Critique in Billedkunst No. 3, 2020.
Participation at the National Autumn Exhibition.
PERSEPHONE AND DEMETER
Sculptor and visual artist, mother and daughter. Barbro (b. 1955) and Mirjam Raen Thomassen (b. 1982) both show projects at the National Autumn Exhibition; the shape of an enormous seed capsule in marble and site specific stagings of sunlight.
The sculpture S for Seeds and Survival (II) (2014) recreates the seed capsule of a poppy from Barbro Raen Thomassen´s vegetable garden which she tends as well as cultivating her art in Birkenes in Agder. The vegetable garden is a source for thought and practice linked to ecology and self-sufficiency, or as she says herself: “My insight to the world starts there”.
For Barbro local truths go hand in hand with postmodern philosophy, where universalities lie behind us long ago. Still some over-riding themes concern her, themes that resonate with many across age and borders. Environmental activists and ecologists like Thomassen herself gather with a whole world to demonstrate against continued deterioration of nature and future life. The murder of George Floyd this summer in Minnesota shows up a global reality that is still characterized by racial oppression, and which has sparked protest against police violence, discrimination and racism in many countries. Local varieties of our common challenges, be it the struggle against fossil energy development or structural racism, bring perspectives from various corners of the world together.

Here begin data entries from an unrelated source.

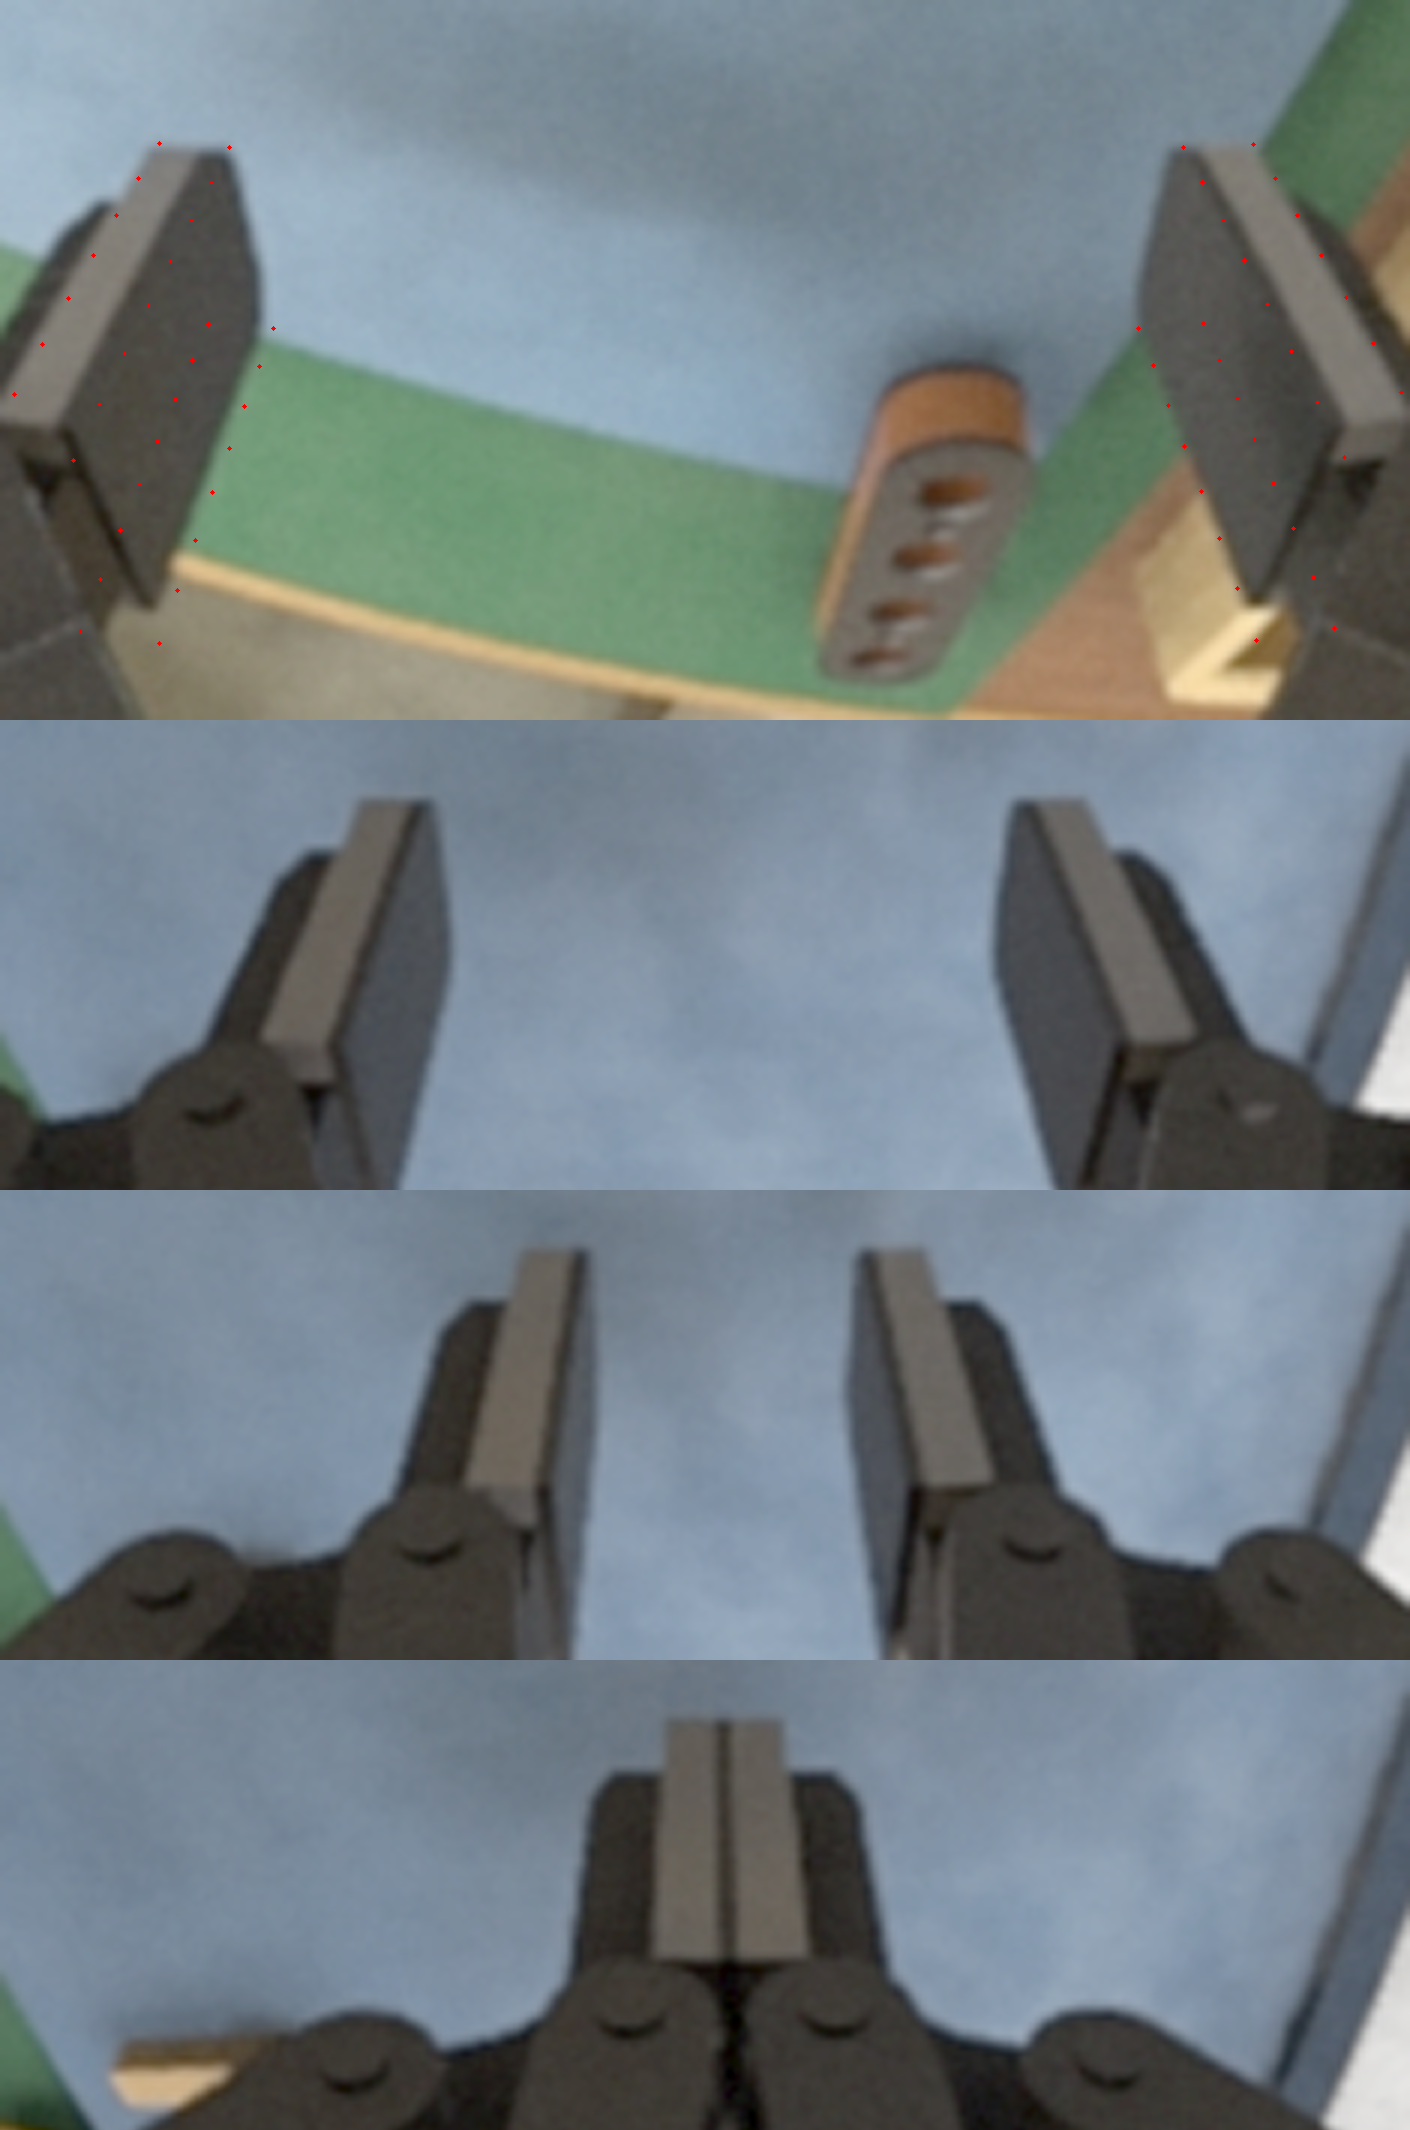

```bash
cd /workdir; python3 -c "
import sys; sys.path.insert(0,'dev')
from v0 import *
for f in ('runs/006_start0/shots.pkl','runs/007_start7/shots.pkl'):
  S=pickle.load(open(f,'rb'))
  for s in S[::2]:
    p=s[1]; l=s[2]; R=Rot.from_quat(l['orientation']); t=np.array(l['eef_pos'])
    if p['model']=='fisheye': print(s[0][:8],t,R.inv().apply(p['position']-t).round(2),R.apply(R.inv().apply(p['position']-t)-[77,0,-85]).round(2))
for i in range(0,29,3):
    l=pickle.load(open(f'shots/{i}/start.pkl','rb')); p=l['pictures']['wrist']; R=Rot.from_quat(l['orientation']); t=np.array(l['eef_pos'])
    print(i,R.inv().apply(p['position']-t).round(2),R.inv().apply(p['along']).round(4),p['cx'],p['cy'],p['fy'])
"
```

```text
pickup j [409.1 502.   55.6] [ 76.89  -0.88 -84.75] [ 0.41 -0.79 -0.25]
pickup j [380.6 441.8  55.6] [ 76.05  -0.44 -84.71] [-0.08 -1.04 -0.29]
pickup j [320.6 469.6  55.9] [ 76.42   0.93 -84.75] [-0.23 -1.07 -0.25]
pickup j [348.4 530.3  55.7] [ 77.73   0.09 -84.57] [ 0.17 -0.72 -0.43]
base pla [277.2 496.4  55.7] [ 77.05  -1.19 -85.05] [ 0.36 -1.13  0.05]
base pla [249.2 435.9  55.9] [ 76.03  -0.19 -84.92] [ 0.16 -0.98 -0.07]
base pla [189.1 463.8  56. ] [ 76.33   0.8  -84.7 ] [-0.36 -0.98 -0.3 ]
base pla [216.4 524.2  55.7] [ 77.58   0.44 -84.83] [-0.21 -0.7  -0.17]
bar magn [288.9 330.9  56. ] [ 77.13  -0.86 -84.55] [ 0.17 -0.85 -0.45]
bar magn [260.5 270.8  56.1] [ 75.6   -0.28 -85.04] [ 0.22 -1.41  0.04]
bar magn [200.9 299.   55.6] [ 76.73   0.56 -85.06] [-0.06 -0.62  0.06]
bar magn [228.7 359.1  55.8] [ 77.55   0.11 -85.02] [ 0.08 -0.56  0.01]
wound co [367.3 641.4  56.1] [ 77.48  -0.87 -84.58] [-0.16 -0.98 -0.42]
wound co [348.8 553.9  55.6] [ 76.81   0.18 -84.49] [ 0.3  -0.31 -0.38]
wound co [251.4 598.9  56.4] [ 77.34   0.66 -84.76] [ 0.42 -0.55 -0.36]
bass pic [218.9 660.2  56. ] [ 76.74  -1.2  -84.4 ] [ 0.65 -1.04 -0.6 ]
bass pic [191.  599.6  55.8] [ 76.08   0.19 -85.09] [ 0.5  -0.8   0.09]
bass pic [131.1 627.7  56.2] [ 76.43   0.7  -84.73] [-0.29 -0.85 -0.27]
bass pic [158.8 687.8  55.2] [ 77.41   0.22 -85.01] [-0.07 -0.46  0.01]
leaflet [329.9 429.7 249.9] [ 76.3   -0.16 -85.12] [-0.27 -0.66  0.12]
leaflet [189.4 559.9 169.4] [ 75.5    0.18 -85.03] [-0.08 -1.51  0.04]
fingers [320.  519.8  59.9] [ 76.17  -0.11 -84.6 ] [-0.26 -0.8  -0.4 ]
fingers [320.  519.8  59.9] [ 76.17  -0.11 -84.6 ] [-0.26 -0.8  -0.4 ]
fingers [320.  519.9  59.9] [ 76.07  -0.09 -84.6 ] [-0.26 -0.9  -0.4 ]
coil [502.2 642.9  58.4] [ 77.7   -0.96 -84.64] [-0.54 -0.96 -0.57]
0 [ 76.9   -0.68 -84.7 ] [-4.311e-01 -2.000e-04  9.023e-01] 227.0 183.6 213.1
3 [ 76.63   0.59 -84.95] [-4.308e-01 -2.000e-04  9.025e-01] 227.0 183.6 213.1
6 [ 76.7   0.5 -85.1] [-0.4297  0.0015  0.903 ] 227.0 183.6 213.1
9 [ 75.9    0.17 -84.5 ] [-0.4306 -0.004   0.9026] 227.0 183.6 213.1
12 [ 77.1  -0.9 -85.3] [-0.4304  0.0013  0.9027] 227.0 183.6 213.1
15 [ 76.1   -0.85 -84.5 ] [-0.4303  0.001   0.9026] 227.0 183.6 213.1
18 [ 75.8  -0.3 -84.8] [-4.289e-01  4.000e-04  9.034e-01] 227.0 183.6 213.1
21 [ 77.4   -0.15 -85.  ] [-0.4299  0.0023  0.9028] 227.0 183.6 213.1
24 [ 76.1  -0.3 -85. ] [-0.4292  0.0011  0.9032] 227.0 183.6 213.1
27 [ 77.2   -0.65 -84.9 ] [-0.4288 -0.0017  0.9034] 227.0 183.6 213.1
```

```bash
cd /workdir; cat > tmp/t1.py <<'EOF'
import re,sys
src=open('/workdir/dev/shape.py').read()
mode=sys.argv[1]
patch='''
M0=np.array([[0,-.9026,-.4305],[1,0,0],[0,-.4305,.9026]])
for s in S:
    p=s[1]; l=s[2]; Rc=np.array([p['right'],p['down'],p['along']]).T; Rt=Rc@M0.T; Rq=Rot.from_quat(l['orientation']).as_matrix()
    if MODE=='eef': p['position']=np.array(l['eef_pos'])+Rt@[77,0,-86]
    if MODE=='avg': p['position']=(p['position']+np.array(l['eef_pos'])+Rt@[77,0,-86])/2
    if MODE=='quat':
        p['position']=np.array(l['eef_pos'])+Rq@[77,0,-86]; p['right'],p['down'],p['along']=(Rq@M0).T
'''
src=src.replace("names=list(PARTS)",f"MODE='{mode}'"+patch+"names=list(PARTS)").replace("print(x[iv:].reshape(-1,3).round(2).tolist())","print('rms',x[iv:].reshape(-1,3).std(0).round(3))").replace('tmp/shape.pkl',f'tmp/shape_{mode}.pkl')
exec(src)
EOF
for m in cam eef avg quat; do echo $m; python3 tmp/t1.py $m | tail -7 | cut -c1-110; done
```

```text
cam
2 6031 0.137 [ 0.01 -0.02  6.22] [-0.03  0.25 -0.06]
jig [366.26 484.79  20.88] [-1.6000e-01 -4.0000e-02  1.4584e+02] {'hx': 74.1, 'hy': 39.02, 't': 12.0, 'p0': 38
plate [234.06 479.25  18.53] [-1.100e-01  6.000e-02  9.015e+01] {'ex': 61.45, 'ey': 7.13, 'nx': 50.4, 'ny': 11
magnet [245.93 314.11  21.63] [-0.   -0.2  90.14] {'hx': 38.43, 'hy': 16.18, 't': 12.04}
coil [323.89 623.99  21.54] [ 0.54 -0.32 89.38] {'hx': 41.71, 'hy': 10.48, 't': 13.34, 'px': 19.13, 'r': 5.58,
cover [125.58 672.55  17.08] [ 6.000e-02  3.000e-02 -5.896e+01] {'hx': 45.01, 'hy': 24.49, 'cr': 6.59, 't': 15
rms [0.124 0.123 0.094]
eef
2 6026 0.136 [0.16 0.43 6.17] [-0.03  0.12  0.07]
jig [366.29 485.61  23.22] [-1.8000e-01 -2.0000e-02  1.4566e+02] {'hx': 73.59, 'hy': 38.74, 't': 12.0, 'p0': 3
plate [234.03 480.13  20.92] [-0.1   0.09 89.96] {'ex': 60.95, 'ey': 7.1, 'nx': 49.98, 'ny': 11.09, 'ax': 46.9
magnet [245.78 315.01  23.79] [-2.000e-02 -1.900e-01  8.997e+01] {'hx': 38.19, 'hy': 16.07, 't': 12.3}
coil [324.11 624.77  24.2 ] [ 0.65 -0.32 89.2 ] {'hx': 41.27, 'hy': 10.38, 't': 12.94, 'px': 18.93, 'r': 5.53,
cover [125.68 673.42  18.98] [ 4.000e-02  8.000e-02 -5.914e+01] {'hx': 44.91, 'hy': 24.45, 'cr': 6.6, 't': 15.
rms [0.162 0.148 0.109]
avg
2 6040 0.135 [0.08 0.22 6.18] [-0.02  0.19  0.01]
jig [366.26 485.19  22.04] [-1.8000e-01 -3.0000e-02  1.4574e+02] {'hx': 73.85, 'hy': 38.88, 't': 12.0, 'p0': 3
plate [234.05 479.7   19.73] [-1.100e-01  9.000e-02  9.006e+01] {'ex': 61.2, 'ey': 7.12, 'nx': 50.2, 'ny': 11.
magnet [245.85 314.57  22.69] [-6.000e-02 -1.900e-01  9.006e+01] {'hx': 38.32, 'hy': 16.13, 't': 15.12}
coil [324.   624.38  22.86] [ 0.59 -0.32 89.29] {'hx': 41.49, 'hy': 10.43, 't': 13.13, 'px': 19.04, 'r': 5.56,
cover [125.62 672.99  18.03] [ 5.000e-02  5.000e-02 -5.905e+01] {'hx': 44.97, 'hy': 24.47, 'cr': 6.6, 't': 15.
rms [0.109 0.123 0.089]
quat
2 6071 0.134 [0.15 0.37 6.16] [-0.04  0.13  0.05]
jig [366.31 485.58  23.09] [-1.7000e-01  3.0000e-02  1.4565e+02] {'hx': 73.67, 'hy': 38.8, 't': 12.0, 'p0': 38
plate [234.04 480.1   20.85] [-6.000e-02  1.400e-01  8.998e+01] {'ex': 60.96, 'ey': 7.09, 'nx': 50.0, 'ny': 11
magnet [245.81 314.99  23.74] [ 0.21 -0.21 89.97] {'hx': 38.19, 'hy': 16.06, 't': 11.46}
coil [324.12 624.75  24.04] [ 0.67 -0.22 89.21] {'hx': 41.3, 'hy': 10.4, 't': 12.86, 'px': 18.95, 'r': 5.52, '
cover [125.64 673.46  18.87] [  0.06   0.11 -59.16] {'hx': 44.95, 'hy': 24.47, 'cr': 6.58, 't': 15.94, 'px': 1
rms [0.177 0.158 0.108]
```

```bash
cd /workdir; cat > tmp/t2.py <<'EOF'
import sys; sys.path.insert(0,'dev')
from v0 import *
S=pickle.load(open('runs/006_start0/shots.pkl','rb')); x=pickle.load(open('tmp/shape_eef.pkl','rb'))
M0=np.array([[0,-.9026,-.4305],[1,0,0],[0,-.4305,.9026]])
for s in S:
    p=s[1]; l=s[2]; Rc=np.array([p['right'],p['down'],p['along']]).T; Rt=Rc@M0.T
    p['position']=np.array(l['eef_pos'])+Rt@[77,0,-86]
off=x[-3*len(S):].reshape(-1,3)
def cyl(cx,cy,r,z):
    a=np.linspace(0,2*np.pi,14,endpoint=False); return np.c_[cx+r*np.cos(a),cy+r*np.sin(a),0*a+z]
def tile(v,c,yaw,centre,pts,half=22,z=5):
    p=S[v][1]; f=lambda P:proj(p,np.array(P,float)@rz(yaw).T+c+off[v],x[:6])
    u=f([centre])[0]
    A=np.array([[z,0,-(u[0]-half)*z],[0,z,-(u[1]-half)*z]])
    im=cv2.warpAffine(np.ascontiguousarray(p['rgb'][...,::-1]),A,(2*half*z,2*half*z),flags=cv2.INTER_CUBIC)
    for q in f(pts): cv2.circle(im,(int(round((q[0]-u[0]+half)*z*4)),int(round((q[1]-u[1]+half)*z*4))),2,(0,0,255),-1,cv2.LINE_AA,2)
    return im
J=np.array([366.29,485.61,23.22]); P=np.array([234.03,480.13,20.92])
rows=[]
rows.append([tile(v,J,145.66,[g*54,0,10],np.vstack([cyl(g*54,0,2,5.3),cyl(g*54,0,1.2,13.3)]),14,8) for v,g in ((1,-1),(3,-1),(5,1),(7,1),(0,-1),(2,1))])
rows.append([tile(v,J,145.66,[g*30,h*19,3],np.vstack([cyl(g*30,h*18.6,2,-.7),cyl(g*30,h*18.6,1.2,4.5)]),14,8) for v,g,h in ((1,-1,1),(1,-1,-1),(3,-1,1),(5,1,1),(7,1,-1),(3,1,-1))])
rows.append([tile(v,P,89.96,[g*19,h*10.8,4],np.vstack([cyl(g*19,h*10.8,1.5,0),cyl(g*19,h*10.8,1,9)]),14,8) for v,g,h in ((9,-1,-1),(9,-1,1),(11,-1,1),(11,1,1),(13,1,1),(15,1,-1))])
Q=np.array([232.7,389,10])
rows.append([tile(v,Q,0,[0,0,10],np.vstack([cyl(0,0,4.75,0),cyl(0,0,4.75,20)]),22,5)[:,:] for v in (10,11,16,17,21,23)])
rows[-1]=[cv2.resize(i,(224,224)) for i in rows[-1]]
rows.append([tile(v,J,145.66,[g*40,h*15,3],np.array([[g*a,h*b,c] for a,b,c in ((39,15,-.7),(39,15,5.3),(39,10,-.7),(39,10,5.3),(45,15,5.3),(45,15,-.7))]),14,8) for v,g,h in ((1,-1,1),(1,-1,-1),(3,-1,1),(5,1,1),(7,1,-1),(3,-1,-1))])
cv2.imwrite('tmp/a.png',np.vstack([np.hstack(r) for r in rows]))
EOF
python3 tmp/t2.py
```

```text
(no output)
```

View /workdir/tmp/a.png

This environmental struggle may not be obvious in the shape of the work, even though it lies smouldering in the background and is a breeding ground for many a broken expectation. Instinctively I saw the work as a jellyfish, which instead of floating almost weightless in the sea, is now immobile in stone. S for Seeds and Survival (II) is surprisingly carved in Carrara marble, but without the characteristic splendour and luxury we associate with this marble. The effect seems to be intended by the artist herself, who says that “to carve a seed capsule in stone implies a paradox: The little and light becomes massive, the organic turns inorganic, the ephemeral and vulnerable solid.” Few things evoke as many associations as a seed to massive growth from something extremely small.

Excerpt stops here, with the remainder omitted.